Thursday 20 July 2017

Woman killed when oxygen tank blew up as she lit cigarette

Gareth Naughton

A WOMAN was probably lighting a cigarette when her oxygen supply blew up in her face, an inquest has heard.

Mary Kearney (65) was at her home on Champions Avenue, in Dublin, when the incident happened just after midnight on February 24, last year.

A life-long smoker, she had been taking oxygen for three years having developed severe emphysema.
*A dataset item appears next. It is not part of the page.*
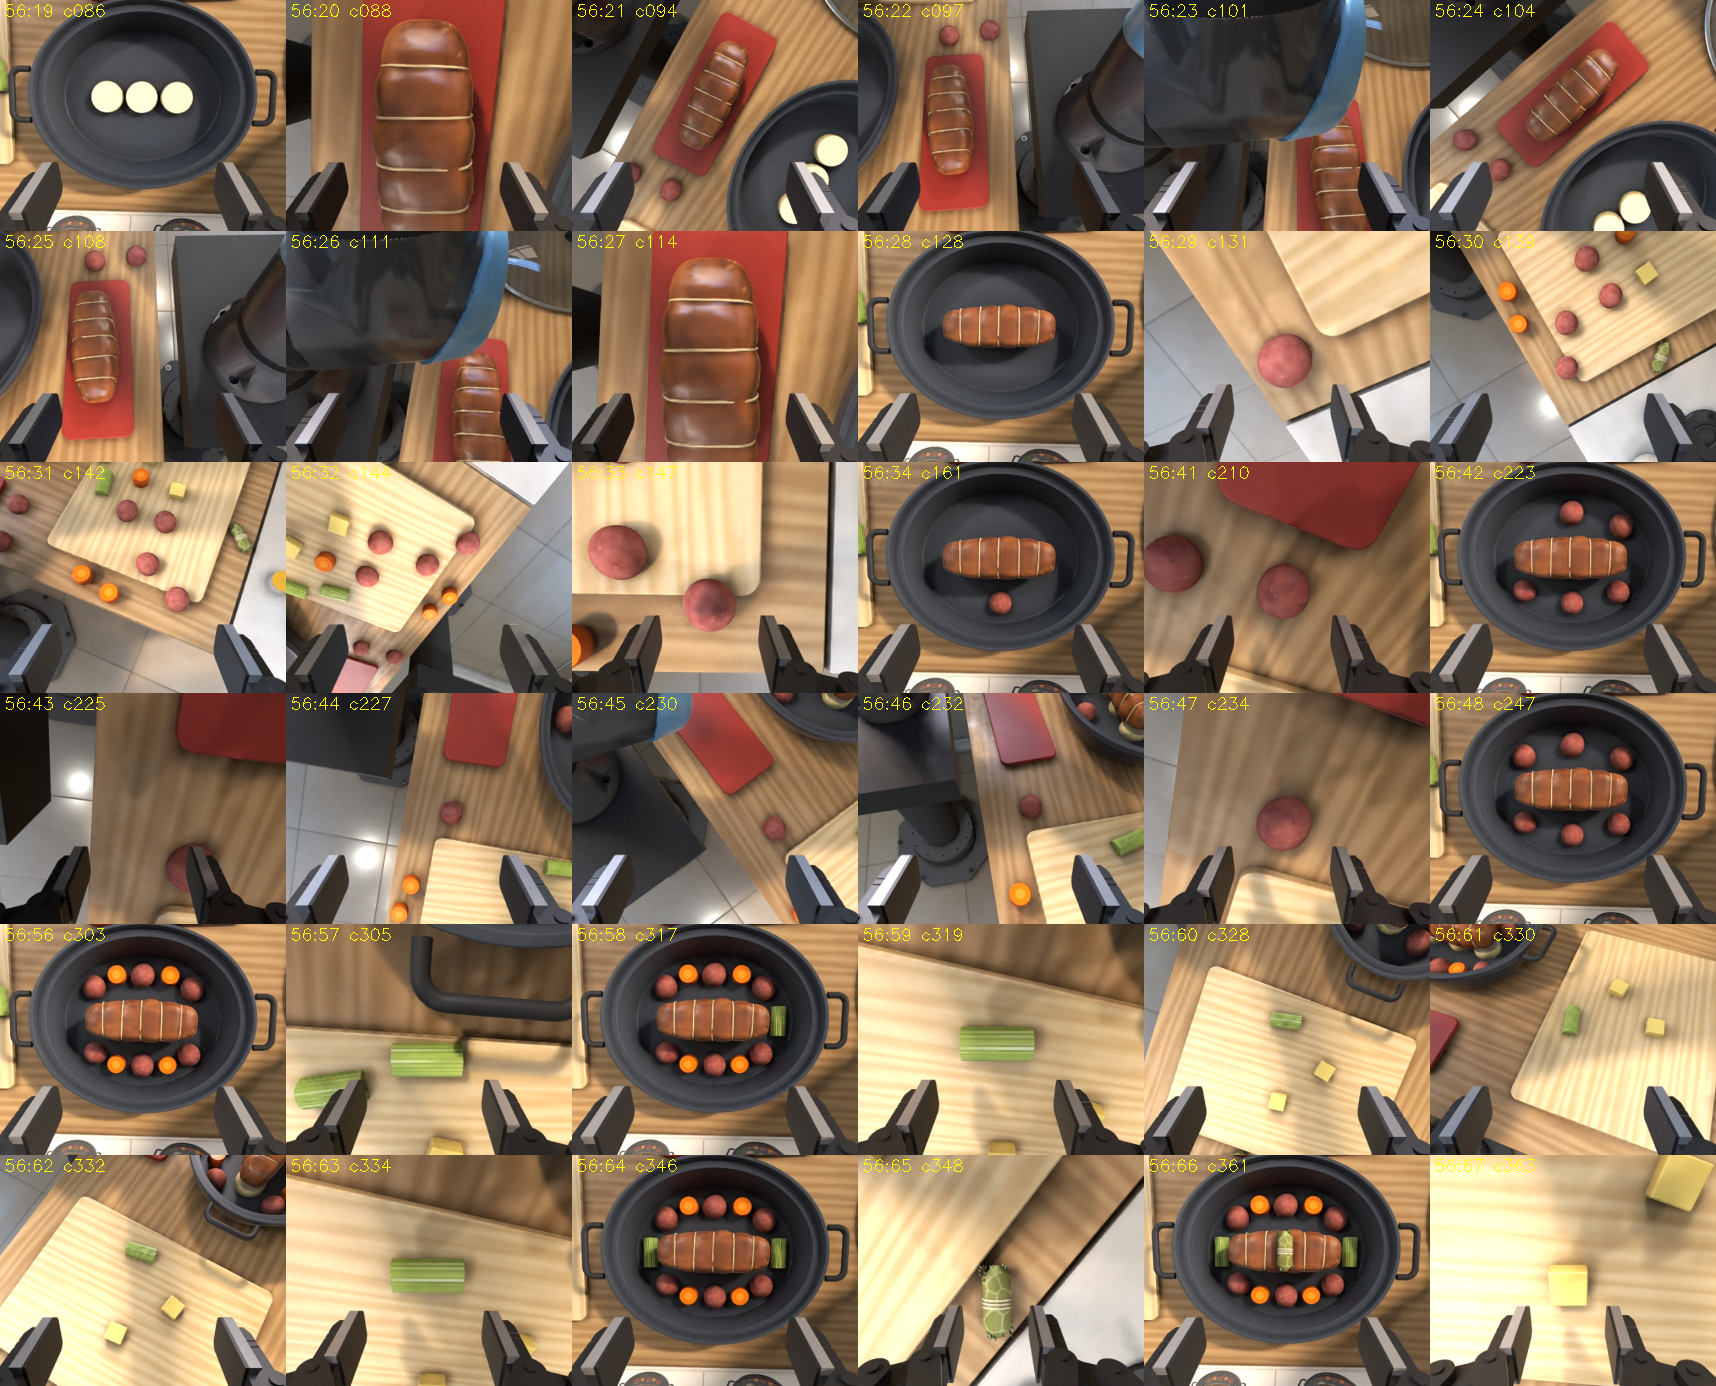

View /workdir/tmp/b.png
In a deposition to Dublin Coroner's Court, her husband John said that 20 minutes before the incident he had brought his wife some water and she seemed in good form. He then heard a fire alarm go off and a bang. He checked her oxygen concentrator, which was located downstairs, and it was working. But when he went upstairs he found Mrs Kearney lying face down on the floor. Her face was black.

He brought her to the bed and attempted CPR. She was taken to the Mater Hospital by ambulance but was dead.

The court heard that it was probable that Mrs Kearney had been trying to light a cigarette at the time of the incident.

Her son John Kearney Jr said that his mother had been vigilant about ensuring that nobody smoked around her since she began taking oxygen.

However, she had been very stressed following the death of her brother and was arranging his funeral. His mother may not have been in her right mind at the time, he said.

Machine

The company that supplied the air concentrator, Air Products Ireland, inspected the device. Quality manager John McEvoy said that there was no issue with the machine itself.

The only way the flare-up could have happened is if the area immediately around the nasal prongs had come into contact with a naked flame.

A post-mortem revealed that while the resultant flare up had left soot on her face, neck and nostrils and singed her hair, it was not the cause of her death. She had been suffering from severe heart disease and the shock of the incident had brought on cardiac arrest causing her to die instantly.

Coroner Dr Brian Farrell said that while there was no evidence that Mrs Kearney had been smoking a cigarette at the time, this was the most likely cause of the incident. He recorded a verdict of death by misadventure.